Se tutti i torinesi provano una sensazione di “sgiai” a guardare le acque del fiume Po, evitando volentieri la possibilità di fare in bagno al suo interno, forse c’è davvero una ragione.

I tempi delle rive affollate di gente in costume da bagno, ombrelloni piantati e barche a remi sono ormai un lontano ricordo.

La balneazione delle acque del fiume più lungo d’Italia è ormai tanto vietata quanto sconsigliata e la causa è facilmente individuabile.

L’inquinamento delle acque del fiume Po è diventato un dato di fatto e basta posare l’occhio sul suo percorso per notare distese di alghe, liquami e rifiuti che mettono a rischio la sua salute.

A distanza di 4 anni dall’ultima emergenza, le alghe sono tornate a crescere rigogliose in mezzo al corso d’acqua.

Soprattutto all’altezza dei Murazzi, dove riescono quasi ad affiorare intralciando il passaggio delle canoe del circolo.

Questa volta però non si tratta di nuovo della temutissima Myriophyllum, bensì di un’altra specie, simile alla Millefoglio ma non dannosa per il fiume.

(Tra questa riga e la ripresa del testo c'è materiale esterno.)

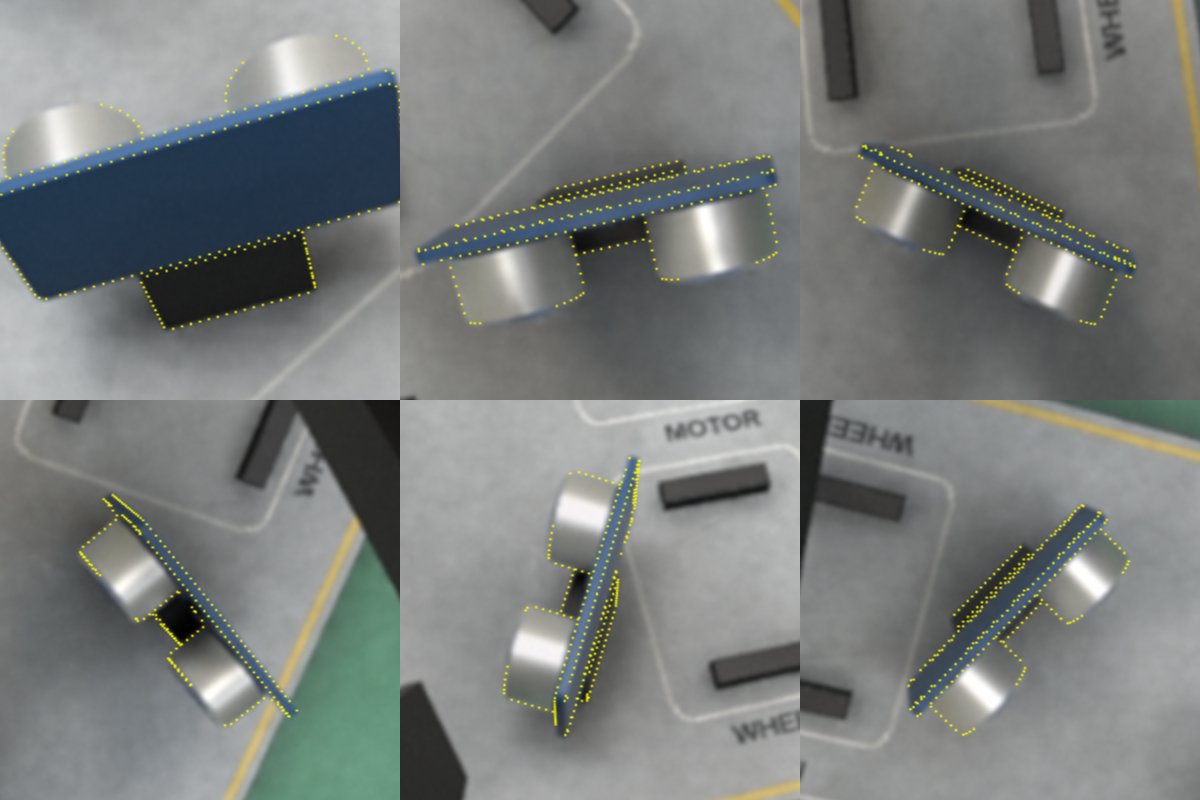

Le nuove piante infestanti infatti rappresentano un’ottima fonte di nutrimento per la fauna marina ma allo stesso tempo ingombrano il percorso fluviale.

Tuttavia, non sono solo le alghe a preoccupare le associazioni di protezione ambientale.

Nelle ultime settimane infatti sono state molte le segnalazioni che indicavano la presenza di chiazze nocive e versamenti di liquami nel fiume.

A partire proprio nei pressi del ponte Vittorio Emanuele I, in direzione Moncalieri, dove sono stati trovati anche diversi rifiuti.

Tra cui residui di melma e legname portati durante le ultime piene, ma anche termosifoni e residui di vario genere che si bloccano alla prima diga che incontrano.

Il materiale ovviamente viene poi “ripescato” dagli operatori del fiume, che una volta l’anno smuovono i macchinari per recuperare i detriti.

Alghe e liquami: peggiora l'inquinamento del fiume Po

Ma rimane ancora il problema delle schiume

Nelle ultime settimane ormai, nel tratto di corso Regina Margherita vengono rilasciati eccessivi quantitativi di “tensioattivo sintetico”.

Ovvero, tutti quei detersivi, saponi e sostanze chimiche prodotte dall’uomo che attraverso il sistema idrico della città si riversano nell’ “Eridano“.

Specialmente in quel tratto del fiume in zona Vanchiglia, dove vivono diverse specie di animali del Po che ormai nuotano nell’inquinamento.

Al momento l’Arpa è al lavoro per verificare l’origine di queste perdite, ma non solo.

Dai diversi controlli effettuati, le cause potrebbero risiedere nel versamento illecito di queste sostanze nei tombini della città.

Un errore ad appannaggio di pochi trasgressori che però compromette allo stesso modo la salute del corso d’acqua.